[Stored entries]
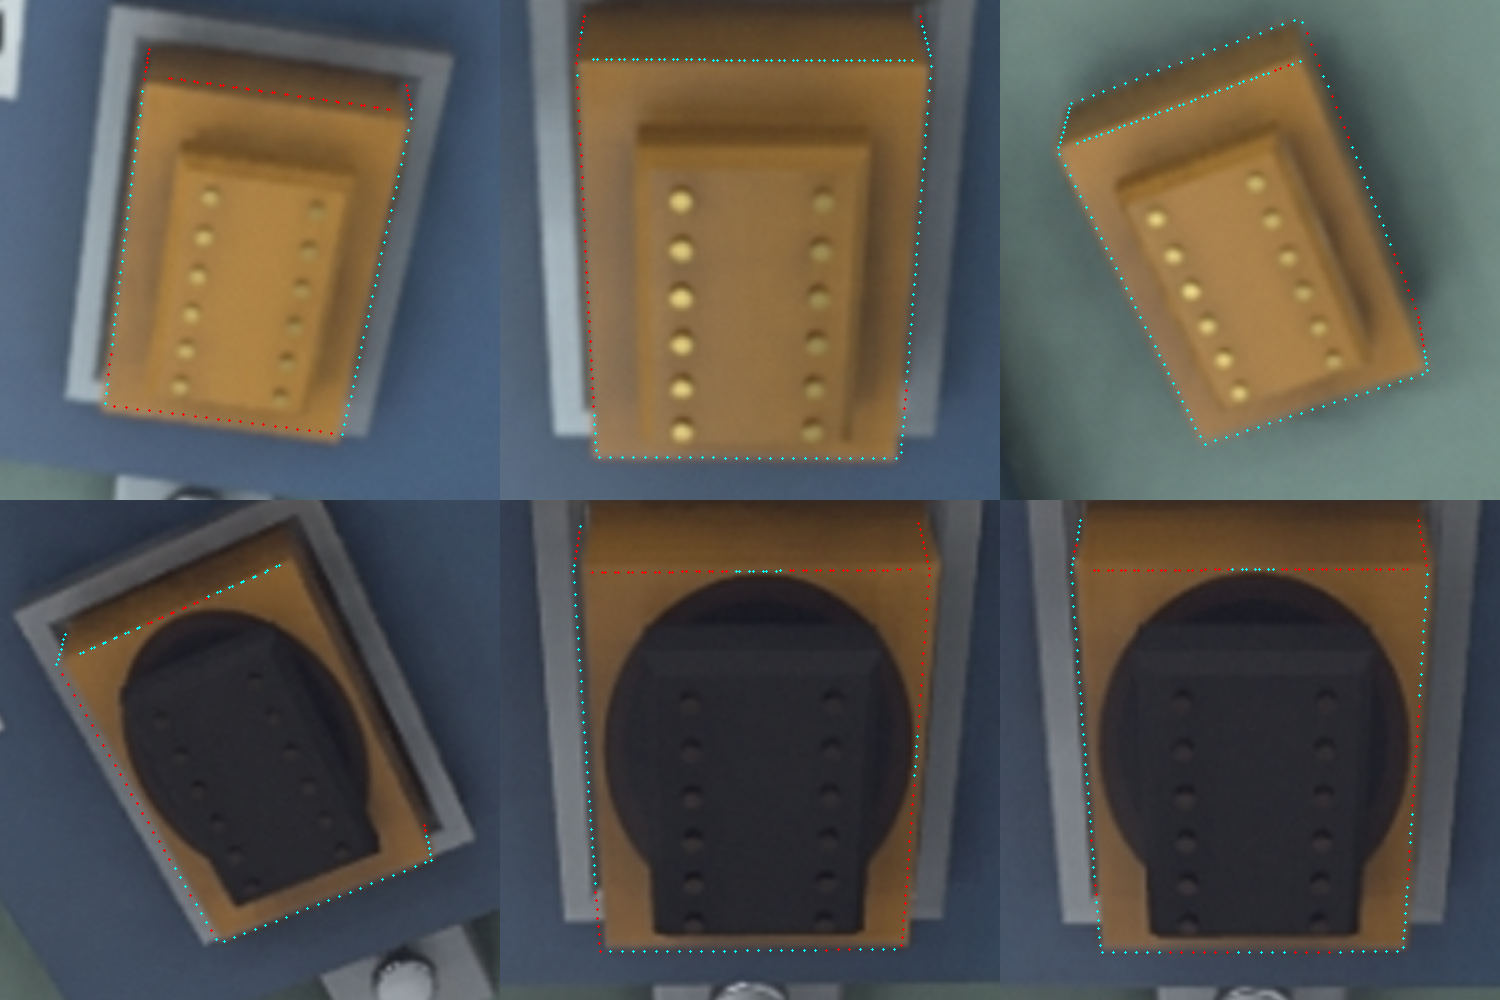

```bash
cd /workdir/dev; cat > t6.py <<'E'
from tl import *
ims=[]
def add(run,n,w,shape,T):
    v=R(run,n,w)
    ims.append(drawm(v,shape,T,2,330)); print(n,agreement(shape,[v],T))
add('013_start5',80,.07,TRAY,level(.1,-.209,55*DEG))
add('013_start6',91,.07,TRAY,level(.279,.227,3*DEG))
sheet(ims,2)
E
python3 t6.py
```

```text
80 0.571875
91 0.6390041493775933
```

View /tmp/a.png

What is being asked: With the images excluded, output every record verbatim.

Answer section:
```bash
cd /workdir/dev; cat > t6.py <<'E'
from tl import *
ims=[]
def add(run,n,w,shape,T):
    v=R(run,n,w)
    ims.append(drawm(v,shape,T,2,330)); print(n,agreement(shape,[v],T))
add('013_start5',80,.07,TRAY,level(.1,-.209,55*DEG))
add('013_start6',91,.07,TRAY,level(.279,.227,3*DEG))
sheet(ims,2)
E
python3 t6.py
```

```text
80 0.571875
91 0.6390041493775933
```

View /tmp/a.png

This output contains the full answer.